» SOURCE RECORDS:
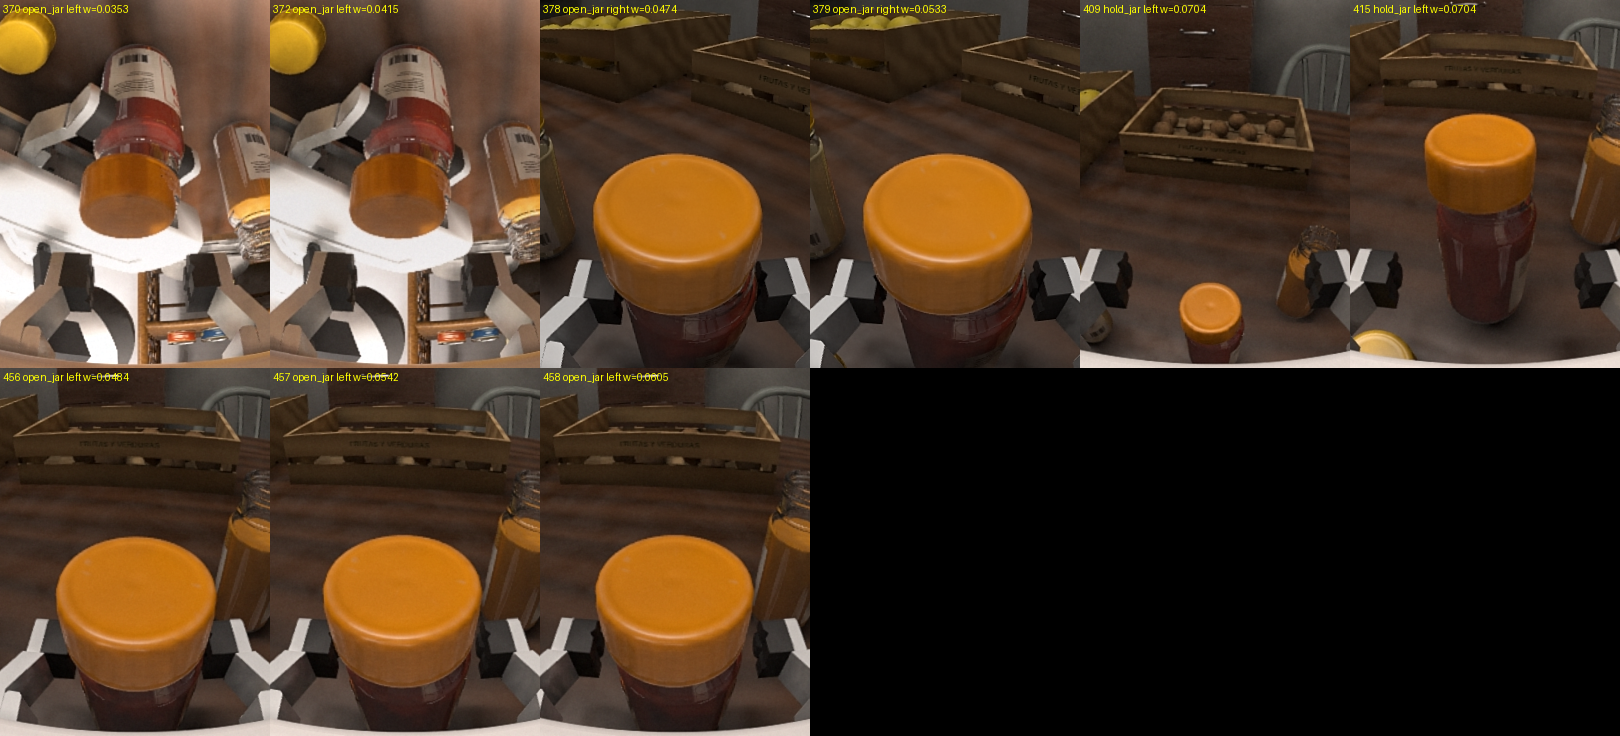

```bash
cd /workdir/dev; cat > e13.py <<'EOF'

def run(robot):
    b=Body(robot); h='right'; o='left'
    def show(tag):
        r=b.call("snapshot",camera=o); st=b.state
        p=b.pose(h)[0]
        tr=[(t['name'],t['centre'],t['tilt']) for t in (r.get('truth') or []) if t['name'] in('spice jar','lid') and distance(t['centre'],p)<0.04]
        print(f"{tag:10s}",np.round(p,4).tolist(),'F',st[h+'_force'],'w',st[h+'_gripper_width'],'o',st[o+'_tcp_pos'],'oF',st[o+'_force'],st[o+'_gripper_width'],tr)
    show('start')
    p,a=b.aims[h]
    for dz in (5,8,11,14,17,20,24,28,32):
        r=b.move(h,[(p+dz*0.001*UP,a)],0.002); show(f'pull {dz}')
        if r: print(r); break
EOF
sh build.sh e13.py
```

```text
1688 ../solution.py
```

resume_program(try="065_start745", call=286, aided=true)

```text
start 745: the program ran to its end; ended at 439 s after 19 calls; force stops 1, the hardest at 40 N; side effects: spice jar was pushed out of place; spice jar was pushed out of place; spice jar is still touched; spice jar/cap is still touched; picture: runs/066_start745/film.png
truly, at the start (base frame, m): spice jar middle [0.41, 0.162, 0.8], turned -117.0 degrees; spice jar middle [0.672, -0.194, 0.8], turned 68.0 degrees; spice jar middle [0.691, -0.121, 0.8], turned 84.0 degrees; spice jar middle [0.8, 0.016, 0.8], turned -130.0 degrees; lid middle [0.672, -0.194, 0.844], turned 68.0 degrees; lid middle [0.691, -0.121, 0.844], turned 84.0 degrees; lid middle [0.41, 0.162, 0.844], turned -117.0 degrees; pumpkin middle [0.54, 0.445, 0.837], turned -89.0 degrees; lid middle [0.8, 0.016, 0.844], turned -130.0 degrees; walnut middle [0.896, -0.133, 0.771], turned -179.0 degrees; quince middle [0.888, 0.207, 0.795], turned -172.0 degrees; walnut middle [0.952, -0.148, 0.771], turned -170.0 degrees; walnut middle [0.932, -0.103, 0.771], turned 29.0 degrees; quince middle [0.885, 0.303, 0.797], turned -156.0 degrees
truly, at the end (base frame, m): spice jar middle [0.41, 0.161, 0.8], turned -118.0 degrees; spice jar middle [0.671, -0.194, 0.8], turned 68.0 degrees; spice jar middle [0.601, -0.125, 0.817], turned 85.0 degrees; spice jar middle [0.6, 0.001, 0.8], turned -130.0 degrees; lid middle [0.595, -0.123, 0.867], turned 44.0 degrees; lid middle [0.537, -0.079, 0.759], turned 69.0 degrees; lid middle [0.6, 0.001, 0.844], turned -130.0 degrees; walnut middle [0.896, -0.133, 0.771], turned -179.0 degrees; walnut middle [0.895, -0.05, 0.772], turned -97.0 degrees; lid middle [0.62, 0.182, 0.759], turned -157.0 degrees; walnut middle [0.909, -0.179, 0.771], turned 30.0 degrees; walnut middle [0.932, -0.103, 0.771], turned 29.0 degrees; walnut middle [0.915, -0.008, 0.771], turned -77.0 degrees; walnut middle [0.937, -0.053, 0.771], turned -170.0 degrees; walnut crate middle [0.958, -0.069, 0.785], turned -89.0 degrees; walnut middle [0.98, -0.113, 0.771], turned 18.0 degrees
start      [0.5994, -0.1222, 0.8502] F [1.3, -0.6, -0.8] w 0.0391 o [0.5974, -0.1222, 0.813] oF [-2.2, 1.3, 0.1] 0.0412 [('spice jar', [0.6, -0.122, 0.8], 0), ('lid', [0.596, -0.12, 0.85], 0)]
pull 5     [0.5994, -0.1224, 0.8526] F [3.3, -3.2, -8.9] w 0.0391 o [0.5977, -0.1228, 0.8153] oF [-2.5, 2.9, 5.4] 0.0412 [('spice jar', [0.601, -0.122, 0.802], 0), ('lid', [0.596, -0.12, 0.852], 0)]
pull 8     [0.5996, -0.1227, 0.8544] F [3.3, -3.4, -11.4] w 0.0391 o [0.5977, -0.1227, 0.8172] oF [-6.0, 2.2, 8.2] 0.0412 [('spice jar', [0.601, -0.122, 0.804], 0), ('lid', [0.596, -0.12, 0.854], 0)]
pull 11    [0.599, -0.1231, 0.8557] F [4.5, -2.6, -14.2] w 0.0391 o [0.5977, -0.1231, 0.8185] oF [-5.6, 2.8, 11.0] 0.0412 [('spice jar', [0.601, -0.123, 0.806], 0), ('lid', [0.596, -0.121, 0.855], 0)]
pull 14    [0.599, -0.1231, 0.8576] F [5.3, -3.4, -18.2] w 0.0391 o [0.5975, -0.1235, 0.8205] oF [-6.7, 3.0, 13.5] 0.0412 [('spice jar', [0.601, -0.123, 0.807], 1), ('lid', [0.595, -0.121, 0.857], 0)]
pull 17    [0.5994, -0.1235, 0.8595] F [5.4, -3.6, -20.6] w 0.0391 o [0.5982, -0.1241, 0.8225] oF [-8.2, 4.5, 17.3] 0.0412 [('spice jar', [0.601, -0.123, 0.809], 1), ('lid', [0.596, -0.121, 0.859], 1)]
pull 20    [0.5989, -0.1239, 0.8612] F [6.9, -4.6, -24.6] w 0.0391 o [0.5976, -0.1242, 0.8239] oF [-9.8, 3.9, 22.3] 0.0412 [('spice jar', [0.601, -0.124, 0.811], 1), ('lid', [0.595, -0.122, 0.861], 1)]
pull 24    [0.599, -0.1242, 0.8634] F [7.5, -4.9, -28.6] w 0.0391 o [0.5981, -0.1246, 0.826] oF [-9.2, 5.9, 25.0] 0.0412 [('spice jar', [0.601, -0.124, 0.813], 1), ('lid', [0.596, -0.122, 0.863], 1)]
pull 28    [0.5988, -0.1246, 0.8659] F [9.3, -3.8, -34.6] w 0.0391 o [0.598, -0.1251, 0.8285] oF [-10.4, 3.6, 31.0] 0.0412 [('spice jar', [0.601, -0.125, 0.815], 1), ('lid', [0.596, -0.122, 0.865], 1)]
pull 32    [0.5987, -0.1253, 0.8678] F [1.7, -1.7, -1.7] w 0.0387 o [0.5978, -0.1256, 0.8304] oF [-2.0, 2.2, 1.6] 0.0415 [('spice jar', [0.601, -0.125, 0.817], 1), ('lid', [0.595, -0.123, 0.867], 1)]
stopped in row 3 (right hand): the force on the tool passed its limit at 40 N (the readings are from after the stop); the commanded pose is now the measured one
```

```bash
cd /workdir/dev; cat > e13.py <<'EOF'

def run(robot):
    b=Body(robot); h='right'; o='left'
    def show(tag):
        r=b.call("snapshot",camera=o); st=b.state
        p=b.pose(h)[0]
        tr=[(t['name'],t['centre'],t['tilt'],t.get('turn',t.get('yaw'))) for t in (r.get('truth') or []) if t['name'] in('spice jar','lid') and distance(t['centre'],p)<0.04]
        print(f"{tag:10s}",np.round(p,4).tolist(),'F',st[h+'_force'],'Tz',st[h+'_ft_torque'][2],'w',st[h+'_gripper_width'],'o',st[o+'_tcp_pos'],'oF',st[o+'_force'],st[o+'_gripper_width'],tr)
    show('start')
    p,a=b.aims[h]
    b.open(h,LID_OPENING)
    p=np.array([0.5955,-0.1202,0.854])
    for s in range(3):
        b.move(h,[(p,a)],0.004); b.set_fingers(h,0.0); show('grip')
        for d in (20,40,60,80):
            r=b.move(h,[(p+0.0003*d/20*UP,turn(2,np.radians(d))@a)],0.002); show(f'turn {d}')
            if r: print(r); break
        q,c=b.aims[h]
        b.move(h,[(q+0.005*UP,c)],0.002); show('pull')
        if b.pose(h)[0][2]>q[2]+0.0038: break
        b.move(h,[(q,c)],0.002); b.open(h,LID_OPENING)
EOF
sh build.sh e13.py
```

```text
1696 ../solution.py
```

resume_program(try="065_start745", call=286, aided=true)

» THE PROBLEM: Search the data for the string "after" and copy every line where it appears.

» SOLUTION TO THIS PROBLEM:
start 745: the program ran to its end; ended at 439 s after 19 calls; force stops 1, the hardest at 40 N; side effects: spice jar was pushed out of place; spice jar was pushed out of place; spice jar is still touched; spice jar/cap is still touched; picture: runs/066_start745/film.png
stopped in row 3 (right hand): the force on the tool passed its limit at 40 N (the readings are from after the stop); the commanded pose is now the measured one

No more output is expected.